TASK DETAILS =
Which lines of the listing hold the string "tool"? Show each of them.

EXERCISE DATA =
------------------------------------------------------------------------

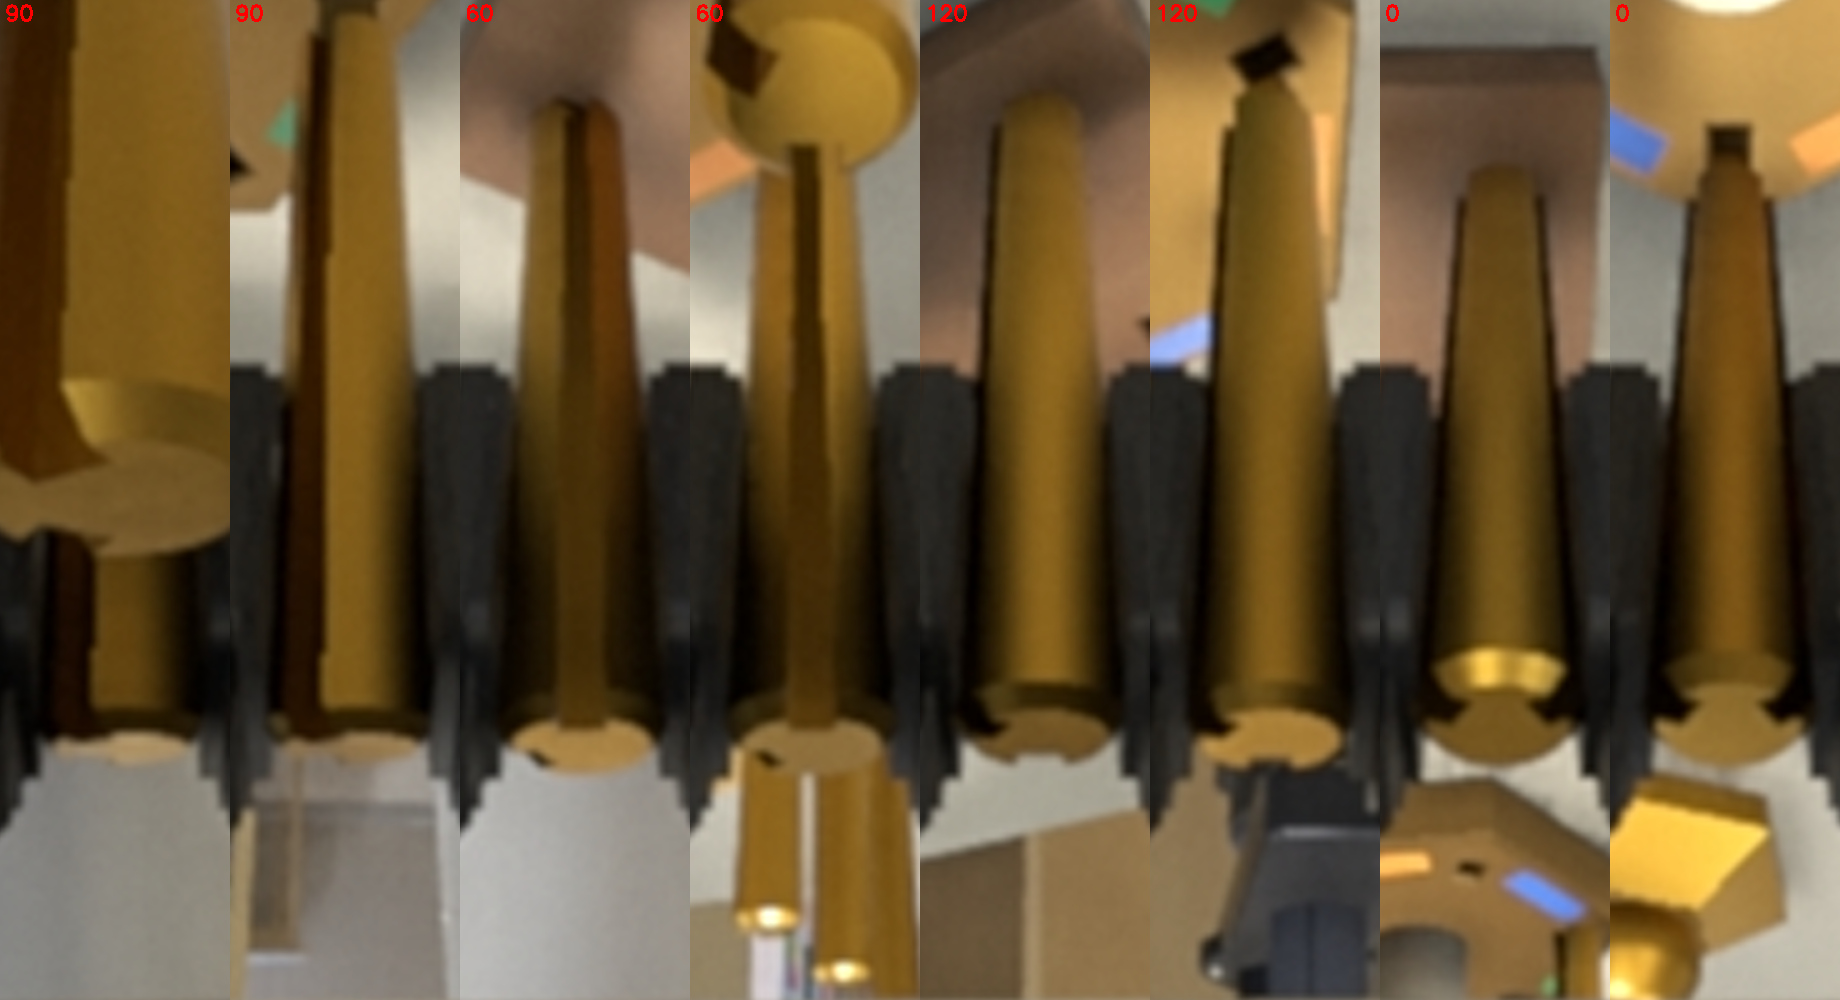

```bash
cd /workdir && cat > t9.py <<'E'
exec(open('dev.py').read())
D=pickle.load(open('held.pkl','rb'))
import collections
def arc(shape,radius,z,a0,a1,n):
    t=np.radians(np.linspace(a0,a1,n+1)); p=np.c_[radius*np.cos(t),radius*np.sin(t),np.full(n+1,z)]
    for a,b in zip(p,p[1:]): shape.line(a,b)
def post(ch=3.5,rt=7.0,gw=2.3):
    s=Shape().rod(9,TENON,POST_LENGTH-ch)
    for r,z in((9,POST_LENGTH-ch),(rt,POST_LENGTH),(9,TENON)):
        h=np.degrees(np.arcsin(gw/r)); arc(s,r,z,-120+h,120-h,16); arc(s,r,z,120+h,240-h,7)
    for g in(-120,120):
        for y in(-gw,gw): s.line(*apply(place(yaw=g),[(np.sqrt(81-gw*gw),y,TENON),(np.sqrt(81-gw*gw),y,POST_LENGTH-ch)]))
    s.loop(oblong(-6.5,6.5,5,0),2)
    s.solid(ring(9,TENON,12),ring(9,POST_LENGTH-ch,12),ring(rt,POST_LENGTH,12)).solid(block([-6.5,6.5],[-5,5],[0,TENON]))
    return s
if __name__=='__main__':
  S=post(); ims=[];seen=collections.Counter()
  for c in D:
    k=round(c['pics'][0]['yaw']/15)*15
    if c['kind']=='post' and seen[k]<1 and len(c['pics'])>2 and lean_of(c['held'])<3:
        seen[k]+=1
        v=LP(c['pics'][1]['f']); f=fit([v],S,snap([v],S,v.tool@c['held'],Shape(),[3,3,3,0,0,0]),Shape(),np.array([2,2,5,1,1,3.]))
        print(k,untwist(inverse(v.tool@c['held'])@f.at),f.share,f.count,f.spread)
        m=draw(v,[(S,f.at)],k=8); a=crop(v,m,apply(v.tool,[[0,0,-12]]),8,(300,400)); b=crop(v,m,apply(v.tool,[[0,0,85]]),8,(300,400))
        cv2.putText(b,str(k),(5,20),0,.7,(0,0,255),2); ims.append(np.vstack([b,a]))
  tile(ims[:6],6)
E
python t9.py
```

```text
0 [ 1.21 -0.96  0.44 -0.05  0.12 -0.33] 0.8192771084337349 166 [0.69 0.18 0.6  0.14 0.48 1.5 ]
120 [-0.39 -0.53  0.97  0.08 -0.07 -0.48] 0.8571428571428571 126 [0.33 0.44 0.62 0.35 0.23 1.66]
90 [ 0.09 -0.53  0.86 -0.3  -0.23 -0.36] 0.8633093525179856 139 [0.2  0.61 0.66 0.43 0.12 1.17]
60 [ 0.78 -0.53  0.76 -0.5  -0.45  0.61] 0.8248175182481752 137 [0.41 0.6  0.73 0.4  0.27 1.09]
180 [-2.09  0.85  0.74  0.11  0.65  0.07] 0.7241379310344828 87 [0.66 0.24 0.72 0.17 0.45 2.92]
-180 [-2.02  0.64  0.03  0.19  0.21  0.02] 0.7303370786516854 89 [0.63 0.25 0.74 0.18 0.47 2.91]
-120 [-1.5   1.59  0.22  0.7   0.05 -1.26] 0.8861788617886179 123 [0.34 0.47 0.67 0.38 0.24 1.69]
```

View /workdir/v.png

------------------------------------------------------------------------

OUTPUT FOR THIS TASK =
        v=LP(c['pics'][1]['f']); f=fit([v],S,snap([v],S,v.tool@c['held'],Shape(),[3,3,3,0,0,0]),Shape(),np.array([2,2,5,1,1,3.]))
        print(k,untwist(inverse(v.tool@c['held'])@f.at),f.share,f.count,f.spread)
        m=draw(v,[(S,f.at)],k=8); a=crop(v,m,apply(v.tool,[[0,0,-12]]),8,(300,400)); b=crop(v,m,apply(v.tool,[[0,0,85]]),8,(300,400))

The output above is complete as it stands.